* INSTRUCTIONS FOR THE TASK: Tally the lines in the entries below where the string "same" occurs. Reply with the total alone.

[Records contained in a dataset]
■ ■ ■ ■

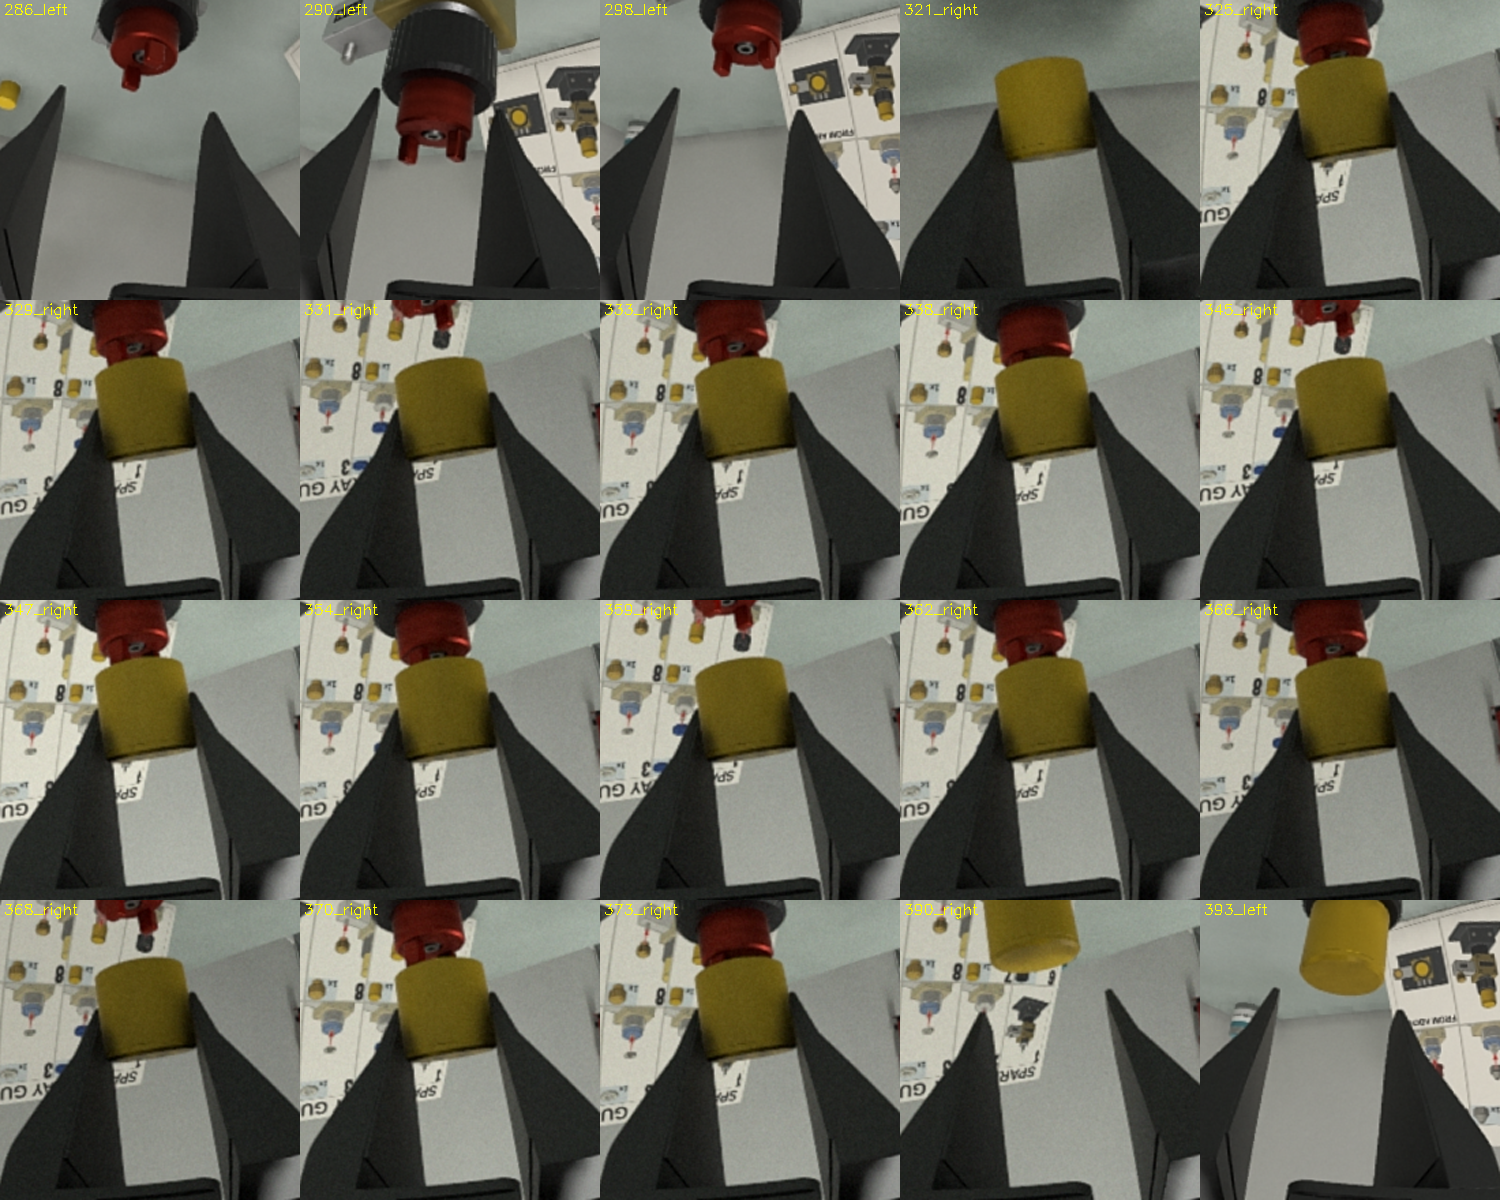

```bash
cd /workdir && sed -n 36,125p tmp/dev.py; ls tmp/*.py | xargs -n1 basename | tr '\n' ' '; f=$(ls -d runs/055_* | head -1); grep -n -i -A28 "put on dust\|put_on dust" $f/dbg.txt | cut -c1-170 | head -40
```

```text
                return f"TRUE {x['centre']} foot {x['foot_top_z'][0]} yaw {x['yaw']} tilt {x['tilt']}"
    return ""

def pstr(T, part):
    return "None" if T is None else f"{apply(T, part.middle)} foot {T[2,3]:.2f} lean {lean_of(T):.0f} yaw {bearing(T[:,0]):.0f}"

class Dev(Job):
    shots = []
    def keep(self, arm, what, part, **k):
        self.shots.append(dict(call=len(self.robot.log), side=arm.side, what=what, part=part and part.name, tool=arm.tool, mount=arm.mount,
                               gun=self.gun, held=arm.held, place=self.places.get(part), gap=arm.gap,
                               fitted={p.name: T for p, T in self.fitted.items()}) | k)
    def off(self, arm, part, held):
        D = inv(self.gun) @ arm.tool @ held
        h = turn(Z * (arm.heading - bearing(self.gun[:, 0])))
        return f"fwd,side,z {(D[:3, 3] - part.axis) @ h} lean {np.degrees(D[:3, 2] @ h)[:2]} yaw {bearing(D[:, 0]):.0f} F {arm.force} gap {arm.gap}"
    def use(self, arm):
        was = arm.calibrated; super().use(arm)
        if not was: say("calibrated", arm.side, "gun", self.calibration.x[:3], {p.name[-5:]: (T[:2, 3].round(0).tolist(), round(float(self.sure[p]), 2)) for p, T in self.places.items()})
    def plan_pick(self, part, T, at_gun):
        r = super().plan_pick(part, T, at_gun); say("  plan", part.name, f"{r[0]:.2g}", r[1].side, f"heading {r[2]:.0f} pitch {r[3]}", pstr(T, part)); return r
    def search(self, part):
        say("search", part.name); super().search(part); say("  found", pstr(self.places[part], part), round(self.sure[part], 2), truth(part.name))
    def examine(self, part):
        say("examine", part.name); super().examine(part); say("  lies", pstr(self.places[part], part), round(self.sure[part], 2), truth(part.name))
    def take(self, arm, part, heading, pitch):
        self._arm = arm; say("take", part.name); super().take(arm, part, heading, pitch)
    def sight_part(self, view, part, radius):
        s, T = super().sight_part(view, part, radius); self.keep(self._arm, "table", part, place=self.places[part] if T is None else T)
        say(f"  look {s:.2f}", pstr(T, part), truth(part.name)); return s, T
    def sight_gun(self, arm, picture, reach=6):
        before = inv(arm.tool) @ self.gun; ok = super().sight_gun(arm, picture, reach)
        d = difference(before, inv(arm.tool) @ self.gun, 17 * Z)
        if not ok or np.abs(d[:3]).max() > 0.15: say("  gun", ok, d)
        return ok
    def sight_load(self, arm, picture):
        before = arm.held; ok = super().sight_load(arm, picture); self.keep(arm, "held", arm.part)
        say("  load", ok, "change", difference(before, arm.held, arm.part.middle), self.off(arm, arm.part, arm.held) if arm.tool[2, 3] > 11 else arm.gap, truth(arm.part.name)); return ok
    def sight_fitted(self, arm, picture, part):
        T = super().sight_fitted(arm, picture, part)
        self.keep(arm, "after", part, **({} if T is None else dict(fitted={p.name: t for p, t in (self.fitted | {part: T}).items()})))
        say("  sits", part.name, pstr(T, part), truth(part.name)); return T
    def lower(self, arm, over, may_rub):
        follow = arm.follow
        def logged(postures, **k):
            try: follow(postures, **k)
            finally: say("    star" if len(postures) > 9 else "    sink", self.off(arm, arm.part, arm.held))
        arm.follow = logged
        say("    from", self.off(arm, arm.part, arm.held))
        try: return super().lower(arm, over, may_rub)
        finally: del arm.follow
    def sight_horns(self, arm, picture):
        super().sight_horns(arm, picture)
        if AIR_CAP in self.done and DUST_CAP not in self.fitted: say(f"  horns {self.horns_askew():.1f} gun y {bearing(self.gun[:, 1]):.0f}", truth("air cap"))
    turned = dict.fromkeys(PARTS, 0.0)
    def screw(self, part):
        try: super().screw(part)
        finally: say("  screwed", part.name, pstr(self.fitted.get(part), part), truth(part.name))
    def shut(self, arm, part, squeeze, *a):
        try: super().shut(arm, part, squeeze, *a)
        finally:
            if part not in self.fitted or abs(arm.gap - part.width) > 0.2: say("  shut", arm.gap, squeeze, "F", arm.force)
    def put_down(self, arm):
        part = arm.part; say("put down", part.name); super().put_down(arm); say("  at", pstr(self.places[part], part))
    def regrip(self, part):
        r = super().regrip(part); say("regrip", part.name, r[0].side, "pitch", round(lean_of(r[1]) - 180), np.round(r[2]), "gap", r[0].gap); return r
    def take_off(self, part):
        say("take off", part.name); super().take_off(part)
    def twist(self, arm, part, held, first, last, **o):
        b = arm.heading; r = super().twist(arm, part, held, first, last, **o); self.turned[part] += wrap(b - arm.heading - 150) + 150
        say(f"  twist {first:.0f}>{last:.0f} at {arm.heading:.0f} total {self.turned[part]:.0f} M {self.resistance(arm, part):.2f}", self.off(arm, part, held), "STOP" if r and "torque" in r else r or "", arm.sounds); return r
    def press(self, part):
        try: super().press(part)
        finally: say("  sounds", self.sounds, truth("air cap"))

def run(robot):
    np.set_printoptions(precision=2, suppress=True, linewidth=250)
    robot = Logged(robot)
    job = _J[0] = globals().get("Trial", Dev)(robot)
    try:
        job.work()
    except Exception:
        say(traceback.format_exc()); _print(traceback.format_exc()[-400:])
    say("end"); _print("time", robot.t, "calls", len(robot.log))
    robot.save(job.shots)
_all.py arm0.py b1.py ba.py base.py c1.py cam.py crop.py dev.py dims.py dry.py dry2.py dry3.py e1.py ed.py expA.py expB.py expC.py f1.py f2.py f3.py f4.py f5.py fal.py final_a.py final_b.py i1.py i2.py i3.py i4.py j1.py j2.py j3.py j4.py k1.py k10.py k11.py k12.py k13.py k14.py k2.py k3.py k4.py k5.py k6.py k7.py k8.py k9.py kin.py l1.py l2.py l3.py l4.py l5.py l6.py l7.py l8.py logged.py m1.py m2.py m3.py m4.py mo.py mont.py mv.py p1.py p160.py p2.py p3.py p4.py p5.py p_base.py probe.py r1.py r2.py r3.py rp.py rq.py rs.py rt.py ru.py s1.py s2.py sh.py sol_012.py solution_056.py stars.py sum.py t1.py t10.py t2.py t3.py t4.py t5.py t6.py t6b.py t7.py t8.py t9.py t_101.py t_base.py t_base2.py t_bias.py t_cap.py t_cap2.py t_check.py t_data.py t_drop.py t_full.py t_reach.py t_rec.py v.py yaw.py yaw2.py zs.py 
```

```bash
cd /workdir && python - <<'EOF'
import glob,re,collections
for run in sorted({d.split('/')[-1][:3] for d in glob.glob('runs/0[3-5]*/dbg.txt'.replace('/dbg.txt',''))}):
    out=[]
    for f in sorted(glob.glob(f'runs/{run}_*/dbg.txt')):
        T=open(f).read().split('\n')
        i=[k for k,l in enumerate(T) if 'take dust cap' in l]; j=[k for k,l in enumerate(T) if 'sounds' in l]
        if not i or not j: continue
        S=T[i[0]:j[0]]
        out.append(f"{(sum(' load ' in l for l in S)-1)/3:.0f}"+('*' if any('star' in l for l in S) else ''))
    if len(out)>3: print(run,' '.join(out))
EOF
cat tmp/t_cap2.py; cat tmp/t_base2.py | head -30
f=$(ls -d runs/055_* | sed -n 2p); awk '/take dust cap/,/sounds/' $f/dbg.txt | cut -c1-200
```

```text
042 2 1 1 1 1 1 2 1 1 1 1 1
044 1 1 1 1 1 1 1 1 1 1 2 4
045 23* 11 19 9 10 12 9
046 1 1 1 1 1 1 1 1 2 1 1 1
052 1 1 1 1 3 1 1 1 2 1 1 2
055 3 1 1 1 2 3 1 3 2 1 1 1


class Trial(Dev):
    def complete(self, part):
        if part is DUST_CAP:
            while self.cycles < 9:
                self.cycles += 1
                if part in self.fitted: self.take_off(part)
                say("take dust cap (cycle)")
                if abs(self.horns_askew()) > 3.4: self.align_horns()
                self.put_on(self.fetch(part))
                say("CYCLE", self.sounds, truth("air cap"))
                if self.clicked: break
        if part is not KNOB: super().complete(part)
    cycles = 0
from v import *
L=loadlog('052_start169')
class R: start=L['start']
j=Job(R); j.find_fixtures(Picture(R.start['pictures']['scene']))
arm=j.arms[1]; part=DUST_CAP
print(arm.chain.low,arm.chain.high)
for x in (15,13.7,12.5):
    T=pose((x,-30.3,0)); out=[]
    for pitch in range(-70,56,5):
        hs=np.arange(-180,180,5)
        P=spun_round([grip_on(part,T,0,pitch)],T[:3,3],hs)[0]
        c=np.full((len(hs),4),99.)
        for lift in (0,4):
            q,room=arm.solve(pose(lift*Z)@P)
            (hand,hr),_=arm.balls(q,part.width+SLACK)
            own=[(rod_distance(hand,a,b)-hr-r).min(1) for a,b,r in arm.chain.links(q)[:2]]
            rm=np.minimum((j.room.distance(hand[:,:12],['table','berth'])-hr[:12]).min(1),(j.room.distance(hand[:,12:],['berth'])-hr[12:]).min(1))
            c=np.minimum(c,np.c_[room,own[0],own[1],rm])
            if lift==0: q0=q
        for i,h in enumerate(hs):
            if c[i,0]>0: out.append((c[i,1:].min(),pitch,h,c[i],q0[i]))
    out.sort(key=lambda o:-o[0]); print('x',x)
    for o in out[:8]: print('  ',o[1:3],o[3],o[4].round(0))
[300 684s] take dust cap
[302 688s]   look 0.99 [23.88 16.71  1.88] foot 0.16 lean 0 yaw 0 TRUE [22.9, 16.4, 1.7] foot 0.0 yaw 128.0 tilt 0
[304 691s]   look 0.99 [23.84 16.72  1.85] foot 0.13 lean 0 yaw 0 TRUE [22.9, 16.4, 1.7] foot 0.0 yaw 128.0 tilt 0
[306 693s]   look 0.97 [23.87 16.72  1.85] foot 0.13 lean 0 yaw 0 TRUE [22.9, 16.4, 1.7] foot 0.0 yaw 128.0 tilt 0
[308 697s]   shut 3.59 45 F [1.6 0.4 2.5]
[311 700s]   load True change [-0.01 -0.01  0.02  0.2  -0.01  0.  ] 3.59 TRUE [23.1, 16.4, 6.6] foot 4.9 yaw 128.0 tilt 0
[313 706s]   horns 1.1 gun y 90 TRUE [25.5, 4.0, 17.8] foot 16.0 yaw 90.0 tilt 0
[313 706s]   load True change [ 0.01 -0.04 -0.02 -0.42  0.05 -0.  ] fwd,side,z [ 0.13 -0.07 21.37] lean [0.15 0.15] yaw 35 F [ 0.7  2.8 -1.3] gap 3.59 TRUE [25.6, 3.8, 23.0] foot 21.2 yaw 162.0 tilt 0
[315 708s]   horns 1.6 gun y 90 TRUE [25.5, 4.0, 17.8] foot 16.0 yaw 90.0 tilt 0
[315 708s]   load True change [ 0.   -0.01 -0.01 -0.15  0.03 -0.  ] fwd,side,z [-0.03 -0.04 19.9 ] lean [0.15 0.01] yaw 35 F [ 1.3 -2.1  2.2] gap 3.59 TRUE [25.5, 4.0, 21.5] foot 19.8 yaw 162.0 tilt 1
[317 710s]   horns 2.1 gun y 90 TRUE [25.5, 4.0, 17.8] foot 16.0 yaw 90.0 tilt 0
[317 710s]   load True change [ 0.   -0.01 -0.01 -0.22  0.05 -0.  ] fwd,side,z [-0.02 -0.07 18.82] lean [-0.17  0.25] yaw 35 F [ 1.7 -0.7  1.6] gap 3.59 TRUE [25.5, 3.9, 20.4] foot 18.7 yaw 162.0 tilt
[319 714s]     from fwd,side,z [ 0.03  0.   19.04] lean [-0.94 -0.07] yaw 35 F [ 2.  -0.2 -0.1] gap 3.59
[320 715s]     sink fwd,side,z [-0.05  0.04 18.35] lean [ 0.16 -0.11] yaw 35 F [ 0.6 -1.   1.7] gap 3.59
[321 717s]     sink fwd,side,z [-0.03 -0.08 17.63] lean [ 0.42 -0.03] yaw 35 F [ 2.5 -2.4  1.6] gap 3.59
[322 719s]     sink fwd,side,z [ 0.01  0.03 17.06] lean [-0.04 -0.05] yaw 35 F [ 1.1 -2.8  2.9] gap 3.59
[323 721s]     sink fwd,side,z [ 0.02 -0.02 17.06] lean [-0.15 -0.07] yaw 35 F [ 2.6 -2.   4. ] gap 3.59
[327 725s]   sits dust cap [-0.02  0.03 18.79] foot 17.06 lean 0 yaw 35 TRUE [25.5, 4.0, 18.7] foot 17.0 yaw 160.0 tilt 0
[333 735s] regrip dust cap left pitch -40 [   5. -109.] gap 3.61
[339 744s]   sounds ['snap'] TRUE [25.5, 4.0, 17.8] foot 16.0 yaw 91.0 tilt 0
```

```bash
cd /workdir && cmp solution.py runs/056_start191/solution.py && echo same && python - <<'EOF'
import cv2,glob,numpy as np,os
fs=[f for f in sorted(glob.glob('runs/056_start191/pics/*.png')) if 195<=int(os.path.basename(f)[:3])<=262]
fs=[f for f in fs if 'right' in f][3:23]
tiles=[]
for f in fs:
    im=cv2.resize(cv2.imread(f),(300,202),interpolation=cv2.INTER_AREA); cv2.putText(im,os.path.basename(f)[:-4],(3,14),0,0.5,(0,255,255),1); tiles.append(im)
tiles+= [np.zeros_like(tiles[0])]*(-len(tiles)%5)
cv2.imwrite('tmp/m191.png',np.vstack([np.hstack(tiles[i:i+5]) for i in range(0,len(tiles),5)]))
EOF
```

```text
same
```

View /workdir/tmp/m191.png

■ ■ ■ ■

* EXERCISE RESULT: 2